Sotto la lapide che il temporale aveva ricoperto di strisce livide e sporche, Sakura aveva trovato un fiore azzurro. Come i sogni e i fiordalisi, i nontiscordardime, dell’esatta sfumatura che avevano avuto i suoi occhi l’ultima volta che li aveva incrociati, quando cadendo giù dal cielo simile a un miracolo e atterrando con un pugno su un nemico, le aveva sorriso e le aveva chiesto se fosse ferita, l’aria sicura di chi conosce giù la risposta e domanda non per essere rassicurato, ma per rassicurare, perché così ci si aspetta che faccia.
Eppure era un conforto, sì. Strano e inaspettato, ma rappresentava per Sakura davvero un conforto, adesso, sapere che come lei ci fosse qualcun altro incapace di dimenticare, di andare avanti, voltare pagina. Era un sollievo perché nella sua disperazione vivida e violenta, feroce, Sakura si era resa conto di riuscire a malapena a piangere per uno solo di quei fantasmi. Le sue lacrime non bastavano, non erano abbastanza. Le lacrime di due persone per due persone da piangere. Era un compromesso perfetto.

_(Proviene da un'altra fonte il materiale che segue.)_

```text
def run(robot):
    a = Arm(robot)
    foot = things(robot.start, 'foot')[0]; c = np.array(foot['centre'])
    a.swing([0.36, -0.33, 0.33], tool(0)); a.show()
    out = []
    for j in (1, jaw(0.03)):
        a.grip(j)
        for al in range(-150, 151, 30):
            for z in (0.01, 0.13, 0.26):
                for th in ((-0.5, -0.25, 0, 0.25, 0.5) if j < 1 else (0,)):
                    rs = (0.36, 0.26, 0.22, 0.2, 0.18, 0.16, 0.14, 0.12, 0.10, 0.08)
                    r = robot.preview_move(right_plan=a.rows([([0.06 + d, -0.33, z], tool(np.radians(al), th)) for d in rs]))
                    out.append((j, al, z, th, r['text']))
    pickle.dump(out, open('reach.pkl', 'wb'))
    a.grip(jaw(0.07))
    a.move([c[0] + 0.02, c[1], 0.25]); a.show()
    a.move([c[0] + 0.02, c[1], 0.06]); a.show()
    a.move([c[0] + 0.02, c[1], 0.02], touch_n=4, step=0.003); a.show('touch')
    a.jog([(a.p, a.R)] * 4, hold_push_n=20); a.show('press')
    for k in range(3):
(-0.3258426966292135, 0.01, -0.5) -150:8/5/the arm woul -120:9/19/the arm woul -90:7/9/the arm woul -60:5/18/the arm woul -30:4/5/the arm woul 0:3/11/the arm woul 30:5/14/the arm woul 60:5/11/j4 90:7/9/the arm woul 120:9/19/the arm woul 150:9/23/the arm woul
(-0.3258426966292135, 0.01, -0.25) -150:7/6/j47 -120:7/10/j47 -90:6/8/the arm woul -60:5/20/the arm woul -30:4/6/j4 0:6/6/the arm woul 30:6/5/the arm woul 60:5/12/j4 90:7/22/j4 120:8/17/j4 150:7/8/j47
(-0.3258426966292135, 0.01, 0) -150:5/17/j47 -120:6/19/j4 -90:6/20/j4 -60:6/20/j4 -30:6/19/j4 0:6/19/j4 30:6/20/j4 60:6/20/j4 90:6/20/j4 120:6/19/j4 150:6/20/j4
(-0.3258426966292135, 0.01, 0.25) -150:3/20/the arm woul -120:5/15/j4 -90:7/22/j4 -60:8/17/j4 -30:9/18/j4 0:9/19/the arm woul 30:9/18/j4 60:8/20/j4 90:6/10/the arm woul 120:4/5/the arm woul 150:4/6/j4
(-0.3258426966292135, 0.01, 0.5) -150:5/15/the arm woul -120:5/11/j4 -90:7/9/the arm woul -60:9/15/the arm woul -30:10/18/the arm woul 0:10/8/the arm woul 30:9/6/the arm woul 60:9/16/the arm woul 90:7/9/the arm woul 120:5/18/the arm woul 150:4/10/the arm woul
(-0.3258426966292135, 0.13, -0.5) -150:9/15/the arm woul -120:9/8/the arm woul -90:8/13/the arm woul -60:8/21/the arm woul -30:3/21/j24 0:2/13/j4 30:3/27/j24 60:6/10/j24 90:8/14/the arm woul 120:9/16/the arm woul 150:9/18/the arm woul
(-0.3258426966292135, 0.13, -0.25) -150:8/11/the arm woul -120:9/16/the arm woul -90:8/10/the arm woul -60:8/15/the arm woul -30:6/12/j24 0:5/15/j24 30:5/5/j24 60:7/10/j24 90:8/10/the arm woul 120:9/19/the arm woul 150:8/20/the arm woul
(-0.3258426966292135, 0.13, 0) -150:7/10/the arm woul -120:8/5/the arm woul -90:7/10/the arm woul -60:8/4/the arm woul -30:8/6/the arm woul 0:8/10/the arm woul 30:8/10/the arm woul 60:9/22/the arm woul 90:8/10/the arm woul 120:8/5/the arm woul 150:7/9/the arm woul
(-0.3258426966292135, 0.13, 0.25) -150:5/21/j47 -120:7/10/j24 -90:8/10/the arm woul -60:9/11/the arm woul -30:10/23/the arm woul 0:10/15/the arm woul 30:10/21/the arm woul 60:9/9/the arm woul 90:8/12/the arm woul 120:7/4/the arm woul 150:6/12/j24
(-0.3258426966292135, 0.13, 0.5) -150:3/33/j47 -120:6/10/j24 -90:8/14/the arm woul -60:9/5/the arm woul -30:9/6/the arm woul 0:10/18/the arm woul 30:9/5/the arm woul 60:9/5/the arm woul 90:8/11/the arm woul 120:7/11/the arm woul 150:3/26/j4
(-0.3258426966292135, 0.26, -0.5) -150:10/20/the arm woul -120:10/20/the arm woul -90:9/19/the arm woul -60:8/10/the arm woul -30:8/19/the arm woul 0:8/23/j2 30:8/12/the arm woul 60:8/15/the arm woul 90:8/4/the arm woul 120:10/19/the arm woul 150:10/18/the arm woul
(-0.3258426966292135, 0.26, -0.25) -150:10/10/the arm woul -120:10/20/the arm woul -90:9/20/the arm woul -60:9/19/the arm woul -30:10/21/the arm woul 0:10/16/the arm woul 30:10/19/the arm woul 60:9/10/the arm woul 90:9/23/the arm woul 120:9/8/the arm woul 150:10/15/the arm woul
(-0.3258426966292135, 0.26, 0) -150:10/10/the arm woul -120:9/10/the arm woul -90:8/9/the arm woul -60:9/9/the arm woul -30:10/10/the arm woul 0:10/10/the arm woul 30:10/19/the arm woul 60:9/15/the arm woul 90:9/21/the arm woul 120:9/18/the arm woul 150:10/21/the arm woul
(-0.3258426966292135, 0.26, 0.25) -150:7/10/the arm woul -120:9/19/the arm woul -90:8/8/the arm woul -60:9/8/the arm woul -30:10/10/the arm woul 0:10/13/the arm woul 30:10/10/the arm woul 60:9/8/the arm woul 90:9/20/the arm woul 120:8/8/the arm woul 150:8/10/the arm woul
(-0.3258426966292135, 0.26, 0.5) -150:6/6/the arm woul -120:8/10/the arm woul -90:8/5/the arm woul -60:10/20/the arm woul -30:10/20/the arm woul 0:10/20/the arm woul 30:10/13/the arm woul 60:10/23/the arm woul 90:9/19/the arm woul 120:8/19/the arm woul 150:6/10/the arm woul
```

– Mi hai preceduto, – mormorò Sakura in tono stranamente mite, – ma non fa niente. Ti perdono. -
Hinata non pareva sentirla, non avrebbe mai più.
- Salutali e dì loro… – guardò il cielo limpido che la sovrastava, non più peso gravante, ma distesa limpida e aperta. Era a portata di mano, una porta da socchiudere con un pugno ben piazzato. – Dì a quegli idioti di aspettarmi. –
Sorrise ancora, in modo più ampio e il vento le soffiò dolcemente in faccia parole di conforto e rassicurazione.
Perché io verrò di sicuro. Verrò e allora…
Allora l’incertezza sarebbe scomparsa e il domani avrebbe smesso di perseguitarla.
Ecco, queste sono solo alcune strisce, che fuori contesto perdono trentordicimila volte la forza originariamente posseduta e riportate così paiono pure sconnesse, ma è solo per farti capire dove e cosa mi ha stretto lo stomaco. Il passaggio su Hinata poi (già vedova eppure ancora nubile) è di una bellezza quasi straziante: bellissimo e proprio per questo straziante. Mamma mia, hanno tutta la forza di un incubo e il fascino del suo ricordo al risveglio. Bellissime davvero. Sinceramente, sei stata di una bravura, di una sensibilità e insieme di una potenza che lasciano di stucco.
Non starò a dirti che scrivi in maniera meravigliosa e con uno stile sublime perché mi sembra il tuo lavoro parli e si qualifichi da sé, ma vabbè, lo dico lo stesso: scrivi in maniera meravigliosa e con uno stile sublime, ecco. Mi ripeterò, ma adoro ripetermi e poi se uno è bravo, mi pare giusto ribadirlo e mettere i cartelloni. Ma al di là di tutto… mi hai fatto male e “male” nel senso migliore del termine, negli effetti (evviva il masochismo), perché mia hai cavato via qualcosa; tipo santone da B-movie che infila la zampa nel petto e cava via il cuore. Ecco, mi hai tolto un pezzetto di cuore (e di appendice, che ce l’ho ancora; ho pure ancora le tonsille a dirla tutta. Ehilà, ho ancora tutti i pezzi, grandioso! – peritonite fulminante –); però è stranissimo perché mi hai dato e tolto insieme (ehi, che ti sei presa? Non il fegato, spero, che è di un malandato dopo la “Festa della birra” di ieri sera).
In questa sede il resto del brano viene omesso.